Au petit matin du 30 septembre, les habitants de Premià de Dalt, une bourgade au nord de Barcelone, ont découvert le buste en bronze de Jordi Pujol maculé de peinture blanche, la face contre la pelouse, au beau milieu du jardin public. L'homme fut le président de la generalitat de Catalogne (l'exécutif régional) durant vingt-trois ans, de 1980 jusqu'à sa retraite politique, en 2003. Réélu six fois, il est le père de la «nation catalane».

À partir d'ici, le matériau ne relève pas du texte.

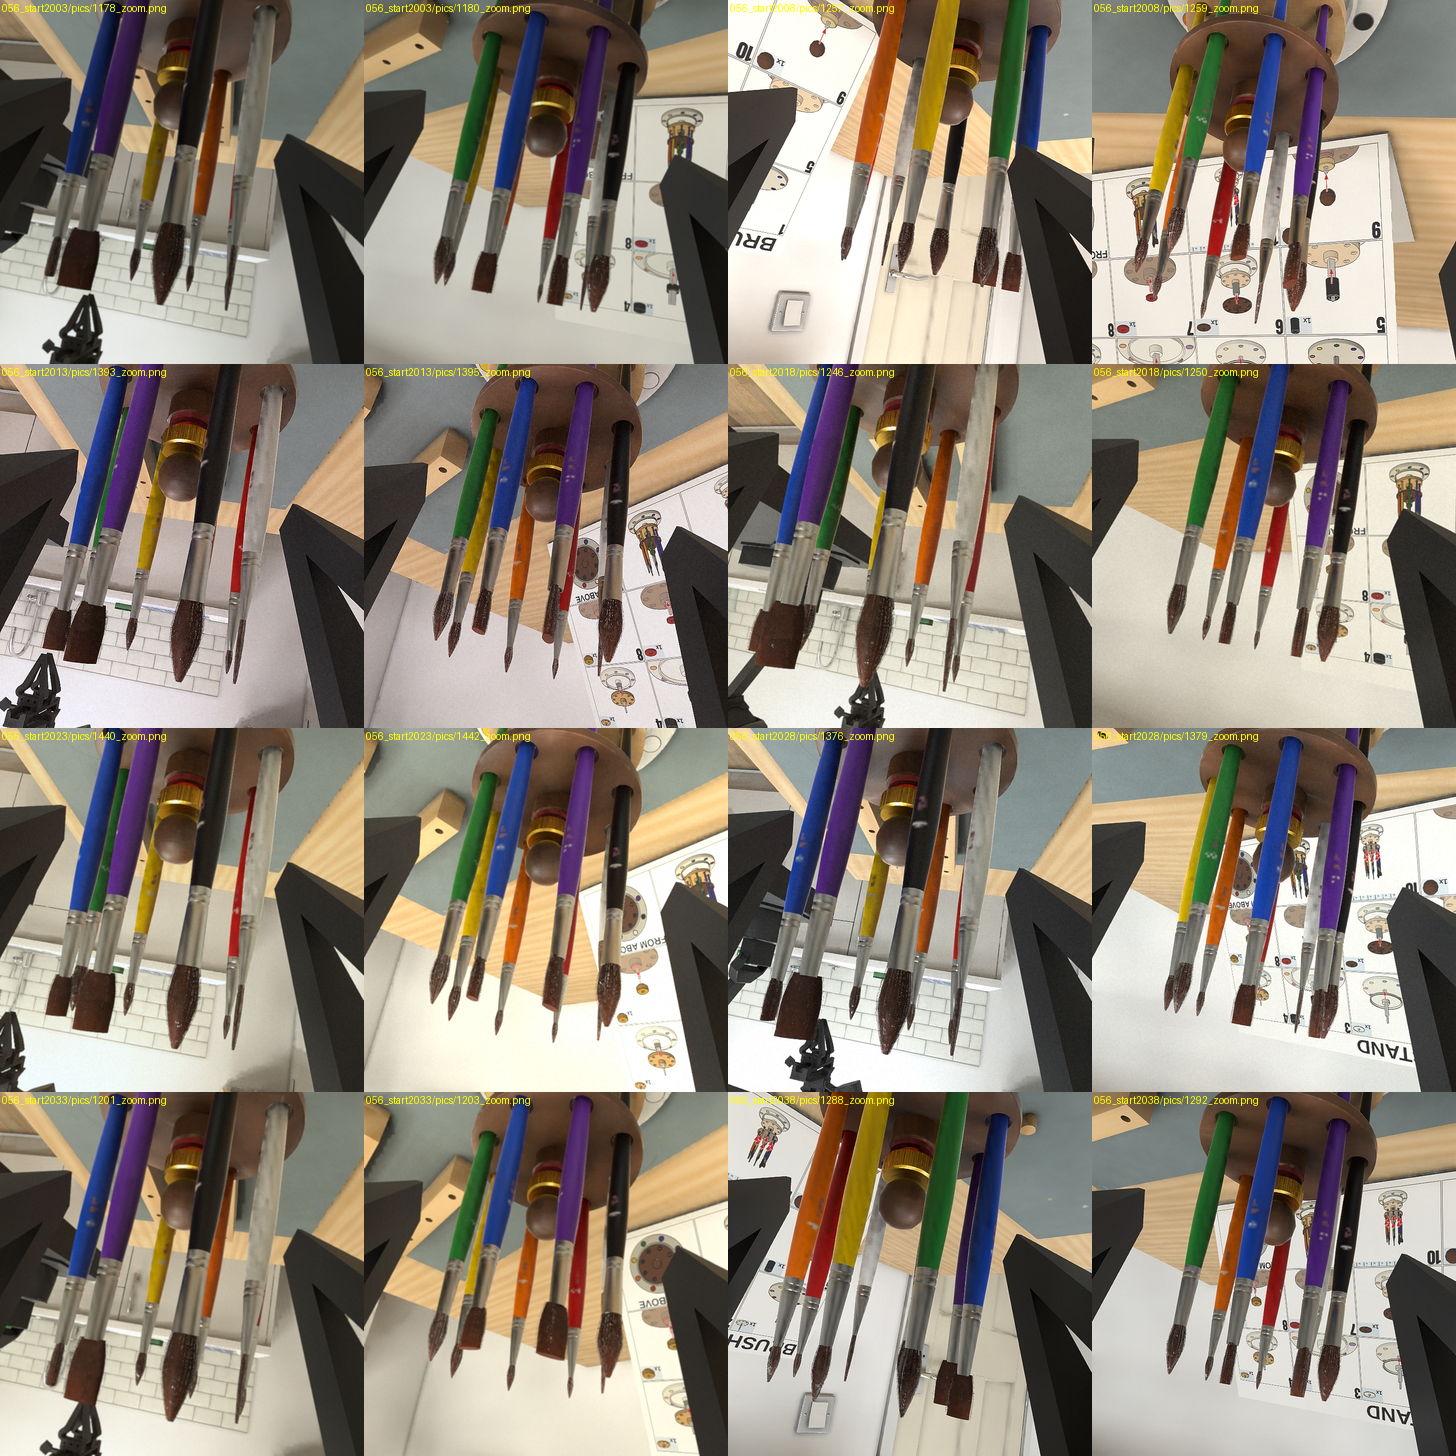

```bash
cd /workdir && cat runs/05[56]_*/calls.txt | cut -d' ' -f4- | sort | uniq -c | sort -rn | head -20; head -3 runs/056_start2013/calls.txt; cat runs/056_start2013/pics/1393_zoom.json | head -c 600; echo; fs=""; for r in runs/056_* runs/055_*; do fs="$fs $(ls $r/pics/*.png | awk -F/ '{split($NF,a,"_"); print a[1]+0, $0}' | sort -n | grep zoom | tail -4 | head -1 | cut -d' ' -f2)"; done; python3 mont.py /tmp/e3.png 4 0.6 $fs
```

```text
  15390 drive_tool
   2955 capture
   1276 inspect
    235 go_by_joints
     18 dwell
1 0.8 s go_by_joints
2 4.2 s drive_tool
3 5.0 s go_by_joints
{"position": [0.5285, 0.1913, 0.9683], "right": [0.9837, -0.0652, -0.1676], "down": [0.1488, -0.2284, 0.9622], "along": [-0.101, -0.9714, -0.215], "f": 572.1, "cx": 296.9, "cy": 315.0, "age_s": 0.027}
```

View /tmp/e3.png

La destruction de sa statue est l'œuvre de «vandales», a assuré la police, précisant que les responsables s'y sont employés nuitamment, «à coups de pioche». Force est de constater que lesdits vandales ont un sens aigu des symboles : c'est à Premià de Dalt que se trouve la maison des grands-parents maternels de Pujol, une demeure qui fut son refuge pendant les tumultueuses années du franquisme et qu'il chérit toujours. Toutes proportions gardées, le déboulonnage évoque celui de la statue de Staline à Gori, sa ville natale de Géorgie, en 2010. Toutefois, dans le cas catalan, l'intéressé est toujours vivant.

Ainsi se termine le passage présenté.